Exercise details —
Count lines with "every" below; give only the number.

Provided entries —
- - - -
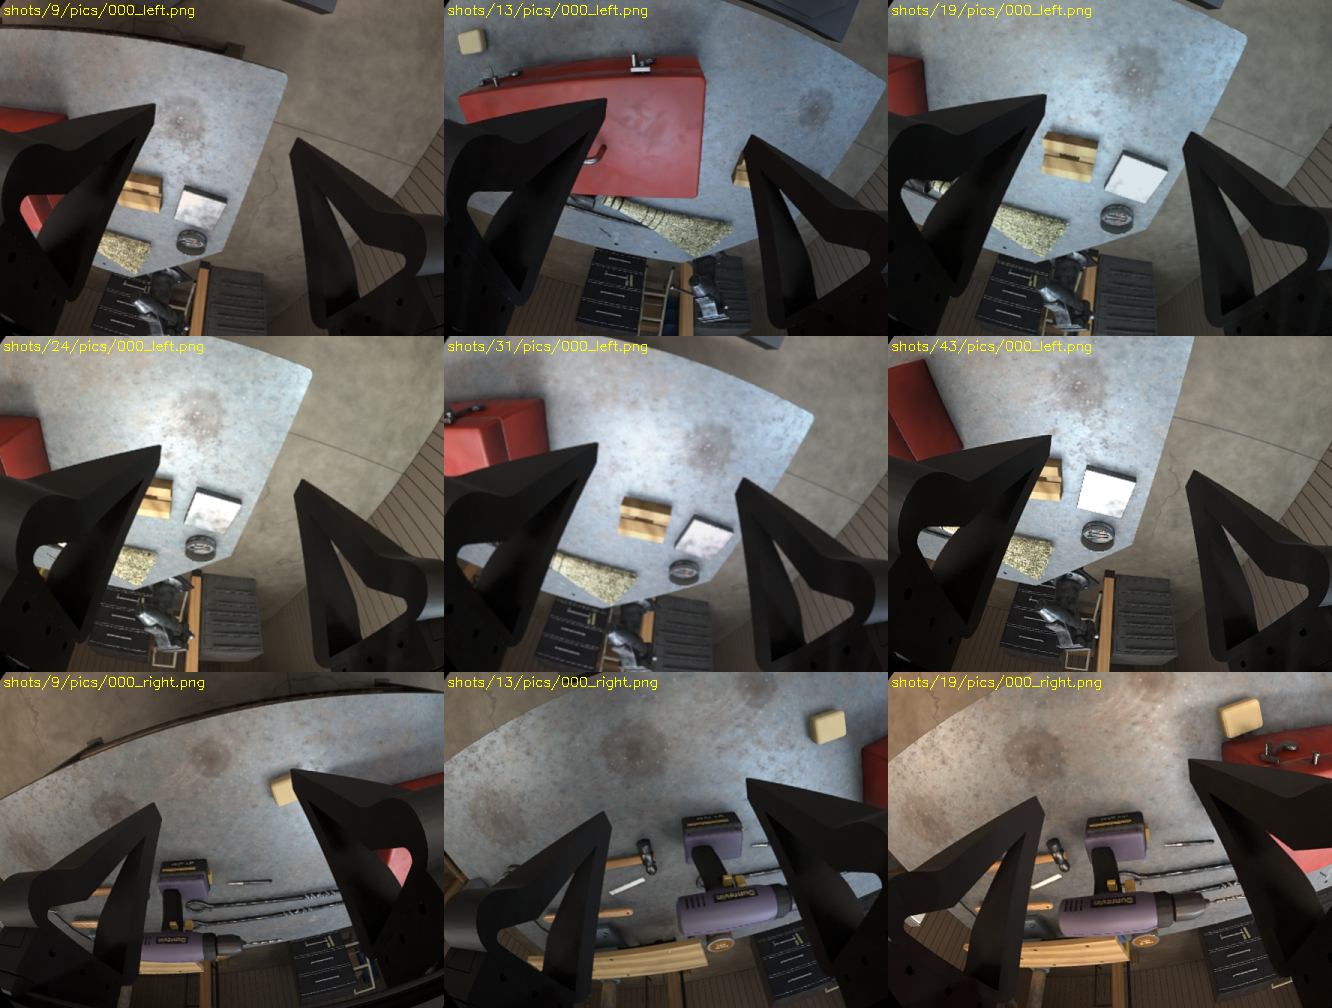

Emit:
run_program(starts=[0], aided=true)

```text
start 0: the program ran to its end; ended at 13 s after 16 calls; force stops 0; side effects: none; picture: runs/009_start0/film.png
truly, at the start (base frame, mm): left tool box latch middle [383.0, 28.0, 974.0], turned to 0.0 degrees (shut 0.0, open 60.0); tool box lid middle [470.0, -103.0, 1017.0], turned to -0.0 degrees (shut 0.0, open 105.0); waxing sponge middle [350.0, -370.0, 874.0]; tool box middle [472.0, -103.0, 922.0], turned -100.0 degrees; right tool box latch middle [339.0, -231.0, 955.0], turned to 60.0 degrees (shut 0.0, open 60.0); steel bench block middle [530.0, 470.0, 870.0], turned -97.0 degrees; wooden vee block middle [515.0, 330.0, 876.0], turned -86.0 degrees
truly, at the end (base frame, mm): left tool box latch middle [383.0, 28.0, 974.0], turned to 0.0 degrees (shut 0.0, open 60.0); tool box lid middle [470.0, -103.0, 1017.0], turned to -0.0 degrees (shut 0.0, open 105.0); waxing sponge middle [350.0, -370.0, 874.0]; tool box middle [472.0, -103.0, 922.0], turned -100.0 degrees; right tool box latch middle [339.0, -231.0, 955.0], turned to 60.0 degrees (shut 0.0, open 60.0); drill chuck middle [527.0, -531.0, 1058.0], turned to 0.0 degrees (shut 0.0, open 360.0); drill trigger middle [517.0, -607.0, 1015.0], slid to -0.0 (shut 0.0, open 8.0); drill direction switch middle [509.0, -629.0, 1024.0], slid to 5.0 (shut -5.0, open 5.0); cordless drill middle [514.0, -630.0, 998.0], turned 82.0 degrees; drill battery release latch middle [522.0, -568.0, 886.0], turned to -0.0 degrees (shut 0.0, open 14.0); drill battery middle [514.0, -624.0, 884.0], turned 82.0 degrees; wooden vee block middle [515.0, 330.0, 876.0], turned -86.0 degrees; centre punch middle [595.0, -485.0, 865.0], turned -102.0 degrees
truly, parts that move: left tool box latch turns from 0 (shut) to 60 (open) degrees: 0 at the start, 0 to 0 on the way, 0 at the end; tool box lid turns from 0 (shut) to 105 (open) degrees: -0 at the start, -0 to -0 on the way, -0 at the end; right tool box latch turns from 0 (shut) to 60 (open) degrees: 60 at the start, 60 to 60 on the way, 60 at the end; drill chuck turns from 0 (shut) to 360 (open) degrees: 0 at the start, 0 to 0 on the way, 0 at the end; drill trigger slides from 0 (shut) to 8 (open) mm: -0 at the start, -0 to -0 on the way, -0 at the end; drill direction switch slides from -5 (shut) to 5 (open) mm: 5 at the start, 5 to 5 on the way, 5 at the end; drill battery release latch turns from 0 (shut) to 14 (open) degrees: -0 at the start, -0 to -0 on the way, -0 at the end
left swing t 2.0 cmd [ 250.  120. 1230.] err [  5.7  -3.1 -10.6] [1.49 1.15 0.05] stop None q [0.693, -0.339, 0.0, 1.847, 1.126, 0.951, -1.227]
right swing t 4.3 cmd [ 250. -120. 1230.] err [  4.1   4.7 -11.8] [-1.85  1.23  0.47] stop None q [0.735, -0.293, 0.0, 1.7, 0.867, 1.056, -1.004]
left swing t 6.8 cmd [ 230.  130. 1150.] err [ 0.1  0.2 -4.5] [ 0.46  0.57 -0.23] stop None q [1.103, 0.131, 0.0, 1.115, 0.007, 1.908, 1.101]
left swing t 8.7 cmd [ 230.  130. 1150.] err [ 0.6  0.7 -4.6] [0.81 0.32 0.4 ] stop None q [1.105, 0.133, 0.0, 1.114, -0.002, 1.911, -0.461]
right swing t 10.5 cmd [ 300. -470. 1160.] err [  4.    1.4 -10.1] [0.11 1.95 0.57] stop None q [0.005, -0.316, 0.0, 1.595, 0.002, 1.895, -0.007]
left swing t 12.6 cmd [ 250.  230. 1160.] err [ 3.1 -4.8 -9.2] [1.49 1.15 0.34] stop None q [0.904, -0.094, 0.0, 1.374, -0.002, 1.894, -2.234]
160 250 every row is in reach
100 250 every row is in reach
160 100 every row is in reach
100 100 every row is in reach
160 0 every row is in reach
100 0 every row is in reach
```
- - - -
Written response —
6